You can create a website for your documentation with these tools and then host it. If you use either GitHub or GitLab, they both have Pages products that allow you to host a website for your documentation, or some tools, like ReadTheDocs, incorporate hosting into their solutions.
Map the journey
Map out a table of contents in your statically generated website, using the proposed documentation issues you’ve created as a basis. Create empty template pages for those issues, containing the user story and a link back to the related issue. Now, as each issue is tackled, you’ll be replacing an empty page with the relevant documentation. This also reduces the cognitive overhead for contributors about where to put any new documentation they create but doesn’t preclude them from adding new pages or rearranging the structure.

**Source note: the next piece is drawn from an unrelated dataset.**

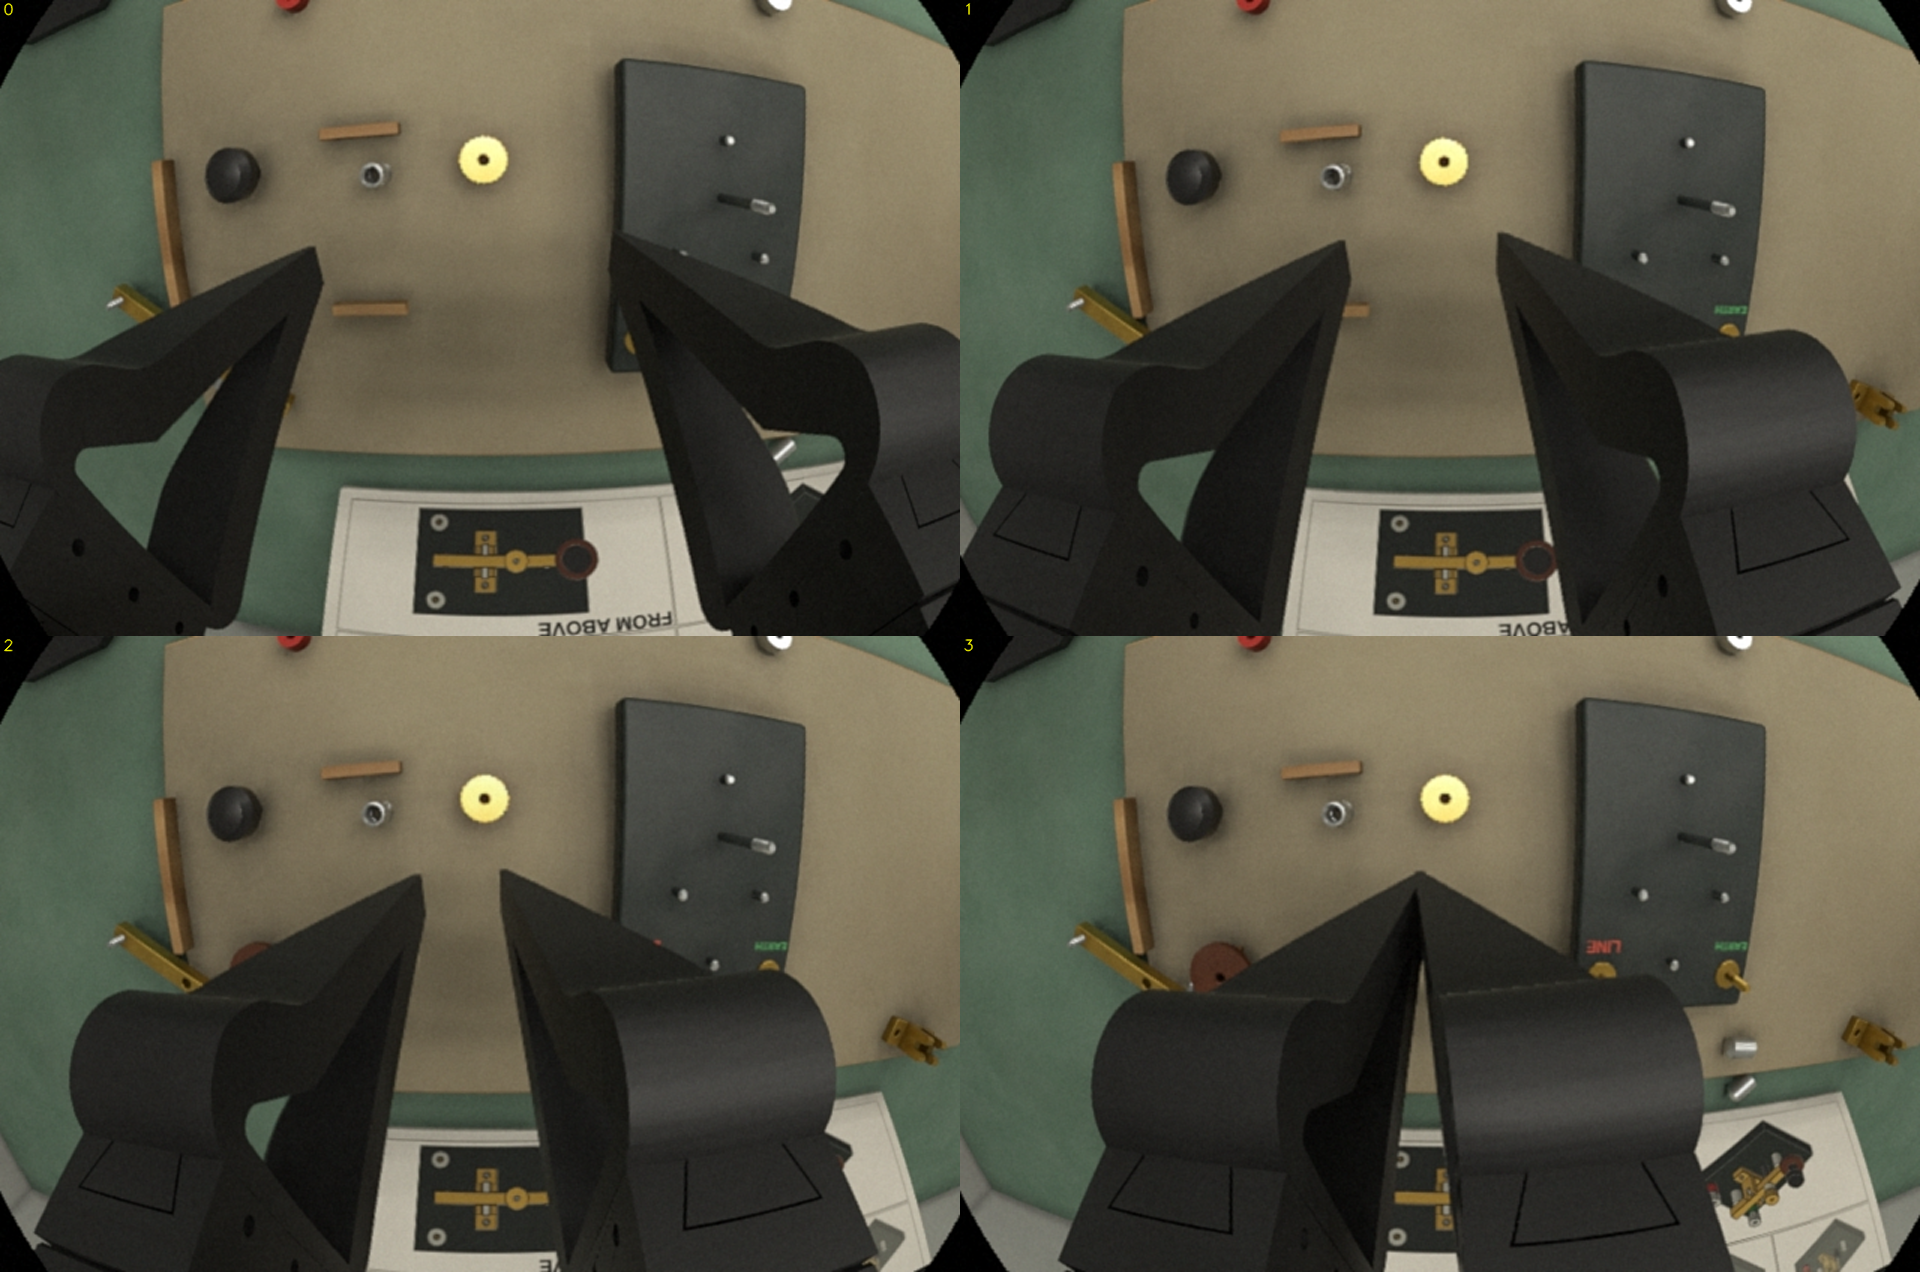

Edit, merge, deploy, rinse, repeat
Often documentation contributions require less oversight than code contributions; they’re a lot less likely to break your project. They also don’t always need deep knowledge of coding or even the project’s code base. Anyone with experience using the project can provide feedback, edit, or merge documentation submissions. In the vein of “bad docs over no docs,” merging early and iterating is a great way to get a good update tempo going. If an existing document explains something about your project, someone can use that to get started. If they run into problems, fixing the docs is an easy first contribution to your project. One of the advantages of statically generated websites is that regenerating them is easy. This regeneration can be automated using a CI/CD tool, available for free on both GitHub and GitLab.
Making it easy
So know you have the basis for building excellent documentation. Your new README contains contribution guidelines pointing people towards how to help. Your issue tracker contains a list of the documentation you need. You have a structure to insert the documentation into, a framework to generate the website and the means to deploy it. All are making it easier for new community members to contribute to your project.